I hear this constantly. Or maybe it sounds more like this:
“I was doing so well on my diet and not eating any fast food but then I had to stay late at work one day so I had to get dinner from Wendy’s and ever since then my whole diet’s been ruined.”
I don’t get it. You missed one day, BIG DEAL!!!!. If you’re driving down the highway on your way to the movies and you miss your exit do you say, “Well, screwed that one up, guess I’m never going to the movies.” and turn around and go home only to never see a movie again? No, you turn around and get off on the right exit.
You’re allowed to make mistakes, miss a day, or do something unhealthy sometimes.
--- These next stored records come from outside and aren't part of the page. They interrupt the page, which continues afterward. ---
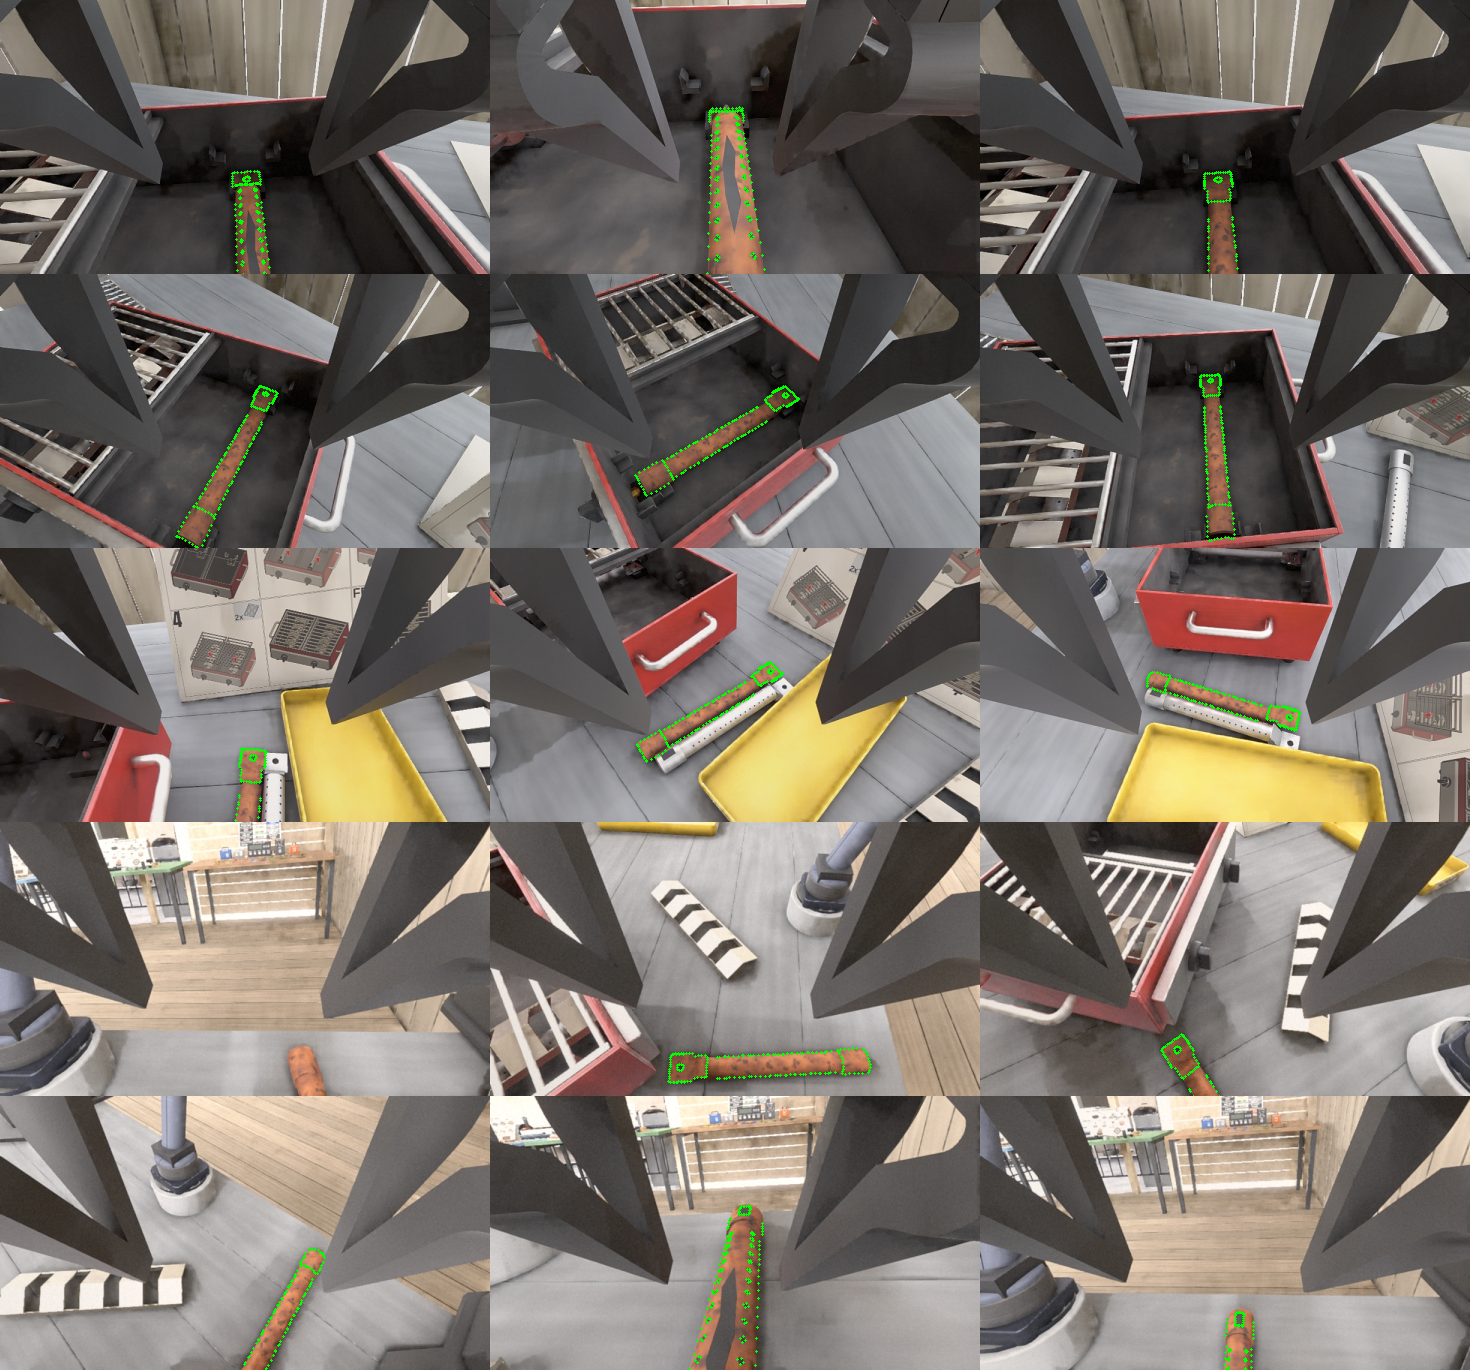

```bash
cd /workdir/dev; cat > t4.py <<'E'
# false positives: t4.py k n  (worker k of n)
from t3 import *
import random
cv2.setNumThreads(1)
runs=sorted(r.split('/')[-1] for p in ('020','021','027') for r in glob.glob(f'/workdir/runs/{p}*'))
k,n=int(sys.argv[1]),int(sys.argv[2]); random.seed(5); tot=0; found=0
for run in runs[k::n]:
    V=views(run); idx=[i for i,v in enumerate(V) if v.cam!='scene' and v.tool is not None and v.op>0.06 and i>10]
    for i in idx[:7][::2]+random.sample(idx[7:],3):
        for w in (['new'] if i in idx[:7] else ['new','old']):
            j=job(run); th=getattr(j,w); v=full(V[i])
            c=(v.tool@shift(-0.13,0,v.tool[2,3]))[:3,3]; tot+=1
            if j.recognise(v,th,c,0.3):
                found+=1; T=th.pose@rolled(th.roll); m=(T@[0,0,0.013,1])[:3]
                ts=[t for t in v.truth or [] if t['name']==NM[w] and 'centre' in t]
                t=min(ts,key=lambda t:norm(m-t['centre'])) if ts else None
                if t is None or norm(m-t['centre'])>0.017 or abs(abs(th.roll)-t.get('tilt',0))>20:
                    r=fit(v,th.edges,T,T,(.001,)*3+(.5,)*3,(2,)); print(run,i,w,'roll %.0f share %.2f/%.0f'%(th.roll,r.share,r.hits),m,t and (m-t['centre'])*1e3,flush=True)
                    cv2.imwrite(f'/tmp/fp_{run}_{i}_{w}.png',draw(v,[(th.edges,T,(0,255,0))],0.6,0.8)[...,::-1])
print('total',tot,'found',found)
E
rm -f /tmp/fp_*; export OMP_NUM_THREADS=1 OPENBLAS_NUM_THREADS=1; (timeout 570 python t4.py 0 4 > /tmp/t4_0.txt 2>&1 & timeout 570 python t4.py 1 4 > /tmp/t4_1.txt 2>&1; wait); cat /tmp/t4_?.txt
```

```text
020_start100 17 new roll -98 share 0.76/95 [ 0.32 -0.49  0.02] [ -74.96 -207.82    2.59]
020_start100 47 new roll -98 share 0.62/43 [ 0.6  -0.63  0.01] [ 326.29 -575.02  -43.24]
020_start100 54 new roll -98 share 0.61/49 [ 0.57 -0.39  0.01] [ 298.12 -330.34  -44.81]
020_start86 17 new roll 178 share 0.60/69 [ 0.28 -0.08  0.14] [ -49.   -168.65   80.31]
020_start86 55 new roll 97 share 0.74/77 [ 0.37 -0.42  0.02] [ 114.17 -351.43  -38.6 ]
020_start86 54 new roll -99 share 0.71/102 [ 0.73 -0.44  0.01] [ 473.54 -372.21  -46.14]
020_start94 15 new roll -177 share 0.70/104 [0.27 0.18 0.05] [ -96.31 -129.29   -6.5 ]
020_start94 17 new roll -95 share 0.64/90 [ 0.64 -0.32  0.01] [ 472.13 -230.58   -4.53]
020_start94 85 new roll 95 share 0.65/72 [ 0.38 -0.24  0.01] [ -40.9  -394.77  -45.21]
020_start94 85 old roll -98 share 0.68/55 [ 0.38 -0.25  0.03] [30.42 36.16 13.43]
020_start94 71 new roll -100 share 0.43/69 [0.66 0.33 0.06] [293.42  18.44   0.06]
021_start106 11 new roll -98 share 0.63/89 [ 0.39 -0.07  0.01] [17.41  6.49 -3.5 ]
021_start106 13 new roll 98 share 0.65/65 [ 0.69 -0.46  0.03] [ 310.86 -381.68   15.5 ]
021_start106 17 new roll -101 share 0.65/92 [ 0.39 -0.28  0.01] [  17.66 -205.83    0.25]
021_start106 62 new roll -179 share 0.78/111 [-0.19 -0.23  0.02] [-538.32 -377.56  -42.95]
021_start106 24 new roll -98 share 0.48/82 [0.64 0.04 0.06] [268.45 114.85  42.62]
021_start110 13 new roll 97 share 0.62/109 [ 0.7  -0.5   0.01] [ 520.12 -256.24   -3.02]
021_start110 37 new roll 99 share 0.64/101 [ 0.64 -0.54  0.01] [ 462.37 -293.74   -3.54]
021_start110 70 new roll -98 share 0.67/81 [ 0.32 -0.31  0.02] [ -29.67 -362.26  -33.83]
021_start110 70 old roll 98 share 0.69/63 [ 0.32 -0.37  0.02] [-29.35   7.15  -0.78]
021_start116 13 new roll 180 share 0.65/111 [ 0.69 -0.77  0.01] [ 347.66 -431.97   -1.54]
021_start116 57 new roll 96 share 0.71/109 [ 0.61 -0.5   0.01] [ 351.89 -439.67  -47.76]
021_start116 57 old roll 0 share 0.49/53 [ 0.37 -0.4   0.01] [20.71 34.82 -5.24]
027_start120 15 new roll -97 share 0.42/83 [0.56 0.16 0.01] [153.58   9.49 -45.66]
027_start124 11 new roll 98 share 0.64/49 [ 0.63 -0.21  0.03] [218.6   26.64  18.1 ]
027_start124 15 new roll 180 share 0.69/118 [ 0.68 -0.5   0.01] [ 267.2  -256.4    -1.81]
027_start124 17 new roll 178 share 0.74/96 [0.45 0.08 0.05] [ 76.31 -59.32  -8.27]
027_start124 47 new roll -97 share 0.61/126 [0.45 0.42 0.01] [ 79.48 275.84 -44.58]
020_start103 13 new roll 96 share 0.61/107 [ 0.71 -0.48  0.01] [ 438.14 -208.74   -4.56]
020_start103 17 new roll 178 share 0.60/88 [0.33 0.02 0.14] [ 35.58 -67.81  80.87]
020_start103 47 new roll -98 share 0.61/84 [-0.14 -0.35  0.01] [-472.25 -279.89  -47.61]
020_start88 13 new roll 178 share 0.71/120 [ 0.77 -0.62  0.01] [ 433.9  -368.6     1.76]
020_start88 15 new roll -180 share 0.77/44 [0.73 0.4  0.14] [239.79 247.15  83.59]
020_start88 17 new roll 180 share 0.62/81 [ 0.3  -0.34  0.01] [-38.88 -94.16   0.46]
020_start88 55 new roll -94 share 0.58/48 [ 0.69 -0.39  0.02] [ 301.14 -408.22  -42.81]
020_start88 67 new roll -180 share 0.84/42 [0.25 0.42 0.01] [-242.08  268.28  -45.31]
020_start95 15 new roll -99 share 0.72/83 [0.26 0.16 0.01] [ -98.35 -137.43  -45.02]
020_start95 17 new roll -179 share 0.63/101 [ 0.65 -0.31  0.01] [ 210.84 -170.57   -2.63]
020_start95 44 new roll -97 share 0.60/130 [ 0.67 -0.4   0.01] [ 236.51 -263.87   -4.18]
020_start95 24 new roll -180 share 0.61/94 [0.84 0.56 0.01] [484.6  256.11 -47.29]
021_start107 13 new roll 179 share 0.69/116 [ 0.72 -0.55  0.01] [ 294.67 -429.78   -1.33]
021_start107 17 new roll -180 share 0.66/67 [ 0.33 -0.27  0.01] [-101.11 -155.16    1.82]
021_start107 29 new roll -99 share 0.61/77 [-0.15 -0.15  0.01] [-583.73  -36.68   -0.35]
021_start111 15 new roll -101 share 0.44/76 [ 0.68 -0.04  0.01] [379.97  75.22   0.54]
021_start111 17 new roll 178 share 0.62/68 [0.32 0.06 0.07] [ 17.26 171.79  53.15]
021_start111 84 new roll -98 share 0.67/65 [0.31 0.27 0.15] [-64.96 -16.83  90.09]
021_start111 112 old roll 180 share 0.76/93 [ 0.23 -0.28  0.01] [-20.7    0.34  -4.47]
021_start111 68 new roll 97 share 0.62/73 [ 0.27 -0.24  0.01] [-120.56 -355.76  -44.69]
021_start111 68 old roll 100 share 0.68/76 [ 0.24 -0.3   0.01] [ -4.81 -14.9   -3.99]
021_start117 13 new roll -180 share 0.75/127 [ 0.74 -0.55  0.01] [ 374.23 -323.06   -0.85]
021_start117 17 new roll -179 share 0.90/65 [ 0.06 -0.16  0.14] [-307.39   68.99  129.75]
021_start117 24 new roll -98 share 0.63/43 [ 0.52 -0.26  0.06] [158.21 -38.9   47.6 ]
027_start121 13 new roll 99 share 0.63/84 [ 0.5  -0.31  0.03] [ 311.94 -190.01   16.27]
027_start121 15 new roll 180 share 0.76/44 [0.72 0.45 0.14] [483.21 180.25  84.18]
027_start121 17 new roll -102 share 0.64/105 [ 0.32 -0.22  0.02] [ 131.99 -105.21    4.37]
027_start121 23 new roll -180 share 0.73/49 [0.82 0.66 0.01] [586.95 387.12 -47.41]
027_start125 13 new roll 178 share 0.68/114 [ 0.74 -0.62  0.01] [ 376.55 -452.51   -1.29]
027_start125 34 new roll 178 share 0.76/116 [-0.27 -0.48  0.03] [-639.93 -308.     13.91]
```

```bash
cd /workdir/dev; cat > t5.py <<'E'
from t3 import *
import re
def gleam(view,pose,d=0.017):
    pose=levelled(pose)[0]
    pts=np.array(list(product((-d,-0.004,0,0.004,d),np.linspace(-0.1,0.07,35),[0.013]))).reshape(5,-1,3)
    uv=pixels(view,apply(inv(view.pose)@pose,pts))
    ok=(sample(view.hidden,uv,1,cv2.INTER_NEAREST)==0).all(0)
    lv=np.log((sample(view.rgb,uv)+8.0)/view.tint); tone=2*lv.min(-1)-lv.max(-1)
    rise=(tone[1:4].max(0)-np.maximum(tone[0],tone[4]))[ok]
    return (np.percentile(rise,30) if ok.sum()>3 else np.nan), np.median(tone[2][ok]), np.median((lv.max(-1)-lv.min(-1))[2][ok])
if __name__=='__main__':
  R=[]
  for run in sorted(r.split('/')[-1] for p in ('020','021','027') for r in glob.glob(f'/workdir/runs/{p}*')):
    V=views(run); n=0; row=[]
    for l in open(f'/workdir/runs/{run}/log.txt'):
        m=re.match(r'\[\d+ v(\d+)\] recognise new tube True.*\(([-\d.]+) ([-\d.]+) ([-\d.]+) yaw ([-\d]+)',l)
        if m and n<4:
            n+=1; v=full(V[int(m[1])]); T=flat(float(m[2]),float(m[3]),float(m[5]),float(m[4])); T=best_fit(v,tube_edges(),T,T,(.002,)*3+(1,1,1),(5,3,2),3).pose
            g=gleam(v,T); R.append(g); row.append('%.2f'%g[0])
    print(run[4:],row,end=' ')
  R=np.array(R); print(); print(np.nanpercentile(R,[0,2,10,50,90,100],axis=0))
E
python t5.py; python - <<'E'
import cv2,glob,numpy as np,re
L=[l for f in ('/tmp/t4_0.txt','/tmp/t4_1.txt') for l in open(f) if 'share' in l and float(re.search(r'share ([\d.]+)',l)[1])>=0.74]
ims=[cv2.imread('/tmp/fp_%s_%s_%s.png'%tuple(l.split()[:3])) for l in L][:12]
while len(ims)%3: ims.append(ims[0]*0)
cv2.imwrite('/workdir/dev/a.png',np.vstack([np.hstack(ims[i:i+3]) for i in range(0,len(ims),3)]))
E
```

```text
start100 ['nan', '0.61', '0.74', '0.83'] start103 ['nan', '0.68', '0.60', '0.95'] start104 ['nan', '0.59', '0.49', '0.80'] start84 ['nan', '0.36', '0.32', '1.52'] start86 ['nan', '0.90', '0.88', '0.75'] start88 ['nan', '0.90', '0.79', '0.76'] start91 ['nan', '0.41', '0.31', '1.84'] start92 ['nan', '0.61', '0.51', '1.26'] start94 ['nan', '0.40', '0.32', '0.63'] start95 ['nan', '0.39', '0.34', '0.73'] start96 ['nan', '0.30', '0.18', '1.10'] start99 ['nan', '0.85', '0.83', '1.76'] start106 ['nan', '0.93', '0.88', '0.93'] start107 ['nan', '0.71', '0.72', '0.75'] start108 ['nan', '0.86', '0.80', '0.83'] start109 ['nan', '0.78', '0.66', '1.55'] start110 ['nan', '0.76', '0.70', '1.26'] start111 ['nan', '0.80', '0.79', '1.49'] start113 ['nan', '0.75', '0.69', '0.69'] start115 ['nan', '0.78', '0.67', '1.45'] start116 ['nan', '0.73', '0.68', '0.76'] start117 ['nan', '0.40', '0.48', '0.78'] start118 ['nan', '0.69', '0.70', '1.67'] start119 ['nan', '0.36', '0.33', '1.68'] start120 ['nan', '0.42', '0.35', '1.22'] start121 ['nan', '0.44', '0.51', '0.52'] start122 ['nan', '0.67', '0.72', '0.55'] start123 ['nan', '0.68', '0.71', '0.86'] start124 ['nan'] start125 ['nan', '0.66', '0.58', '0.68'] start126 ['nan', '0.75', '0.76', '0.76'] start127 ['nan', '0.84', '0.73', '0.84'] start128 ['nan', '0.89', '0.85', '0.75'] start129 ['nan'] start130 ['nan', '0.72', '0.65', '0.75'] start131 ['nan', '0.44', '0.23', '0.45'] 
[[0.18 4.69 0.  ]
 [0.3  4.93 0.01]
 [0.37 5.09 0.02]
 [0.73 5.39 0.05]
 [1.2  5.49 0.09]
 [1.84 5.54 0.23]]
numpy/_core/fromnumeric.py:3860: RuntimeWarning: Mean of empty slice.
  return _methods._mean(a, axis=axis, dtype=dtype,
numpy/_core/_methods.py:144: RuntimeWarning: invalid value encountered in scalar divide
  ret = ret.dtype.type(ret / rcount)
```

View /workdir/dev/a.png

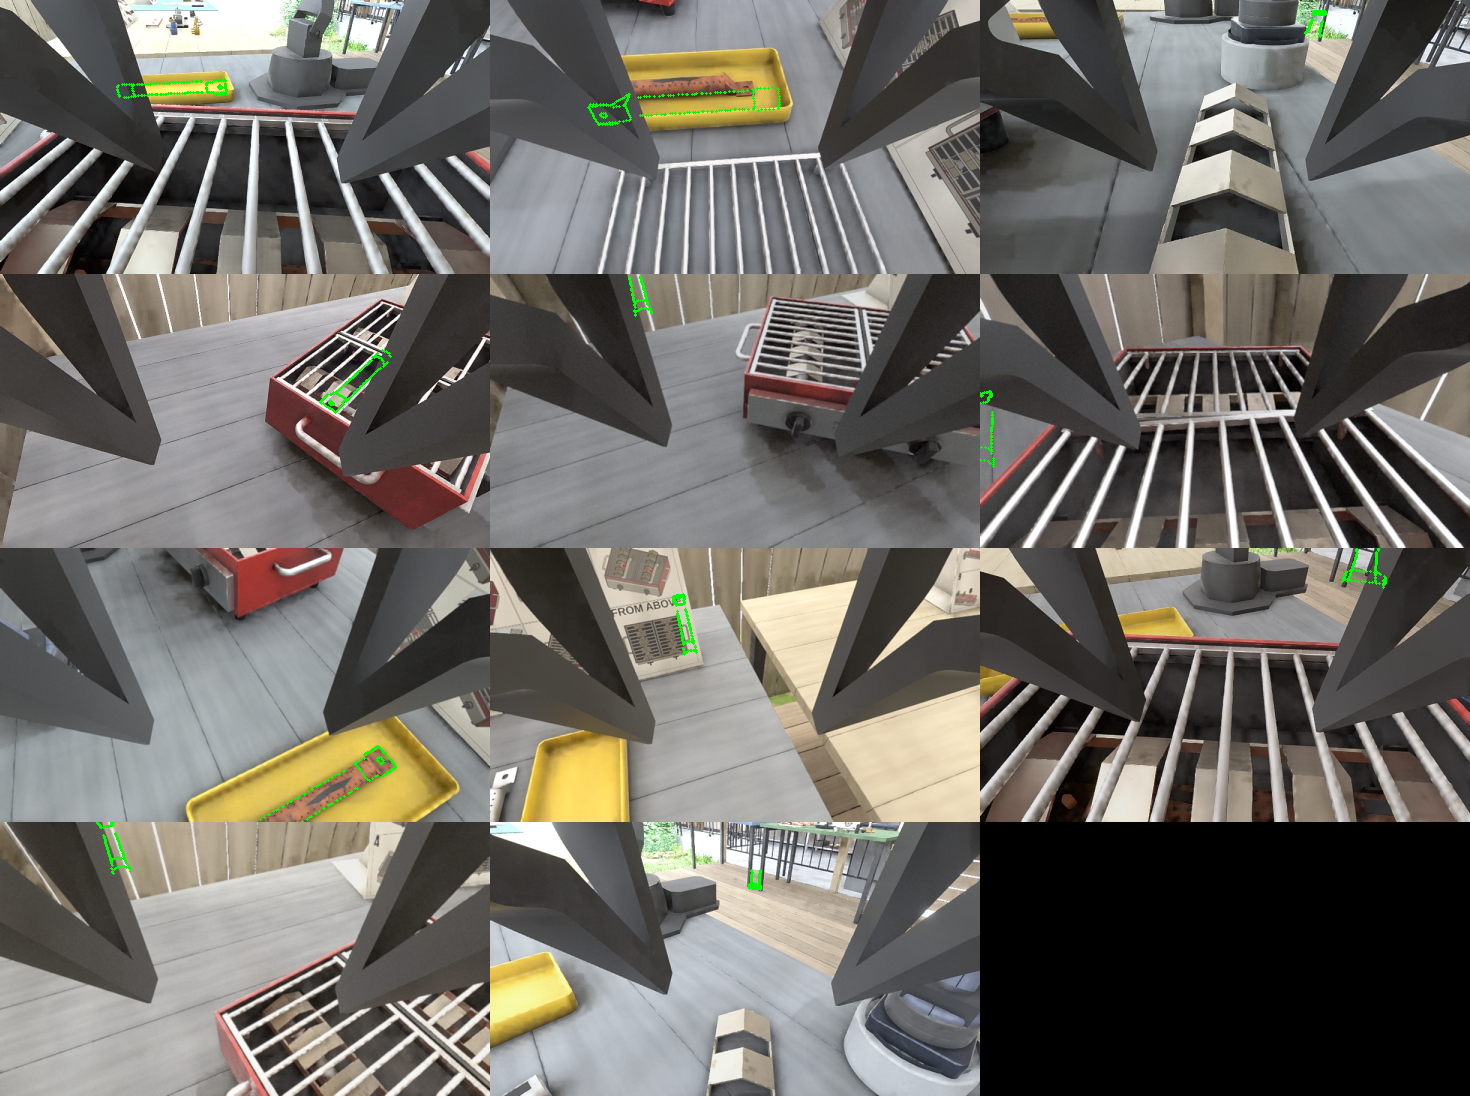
Everyone does it. I’m going to eat cake today. Yeah, that’s right. Cake. With gluten. Since I ate that cake, I’m just going to give up on my healthy lifestyle all together and go back to my old ways of eating nacho chips with low-fat cheese and a side of moosetracks ice cream for dinner.
NO. I’m going to make sure that tomorrow I eat healthy, nutritious, well-balanced meals. Why? Because I want to eat cake sometimes, and that’s okay. I just don’t let it happen continually. By never letting myself do things twice in a row, I stop myself from falling back into old habits. Chances are, if I ate junk today and tomorrow…I’d probably eat junk the day after that. Which is why I don’t.
What Change Do You Want To Make?
Is there a habit you’ve had for a while that you want to change? What are the parts of that habit and how will you work toward changing them? Let me know in the comments!
My next habit I want to change is my writing habit. I’m trying to be consistent with writing every day for at least 20 minutes. I’m having a hard time figuring out a cue because my schedule is sort of erratic so it’s difficult to find a time to write that will be the same every day. I’m working on it. Just gotta figure it out.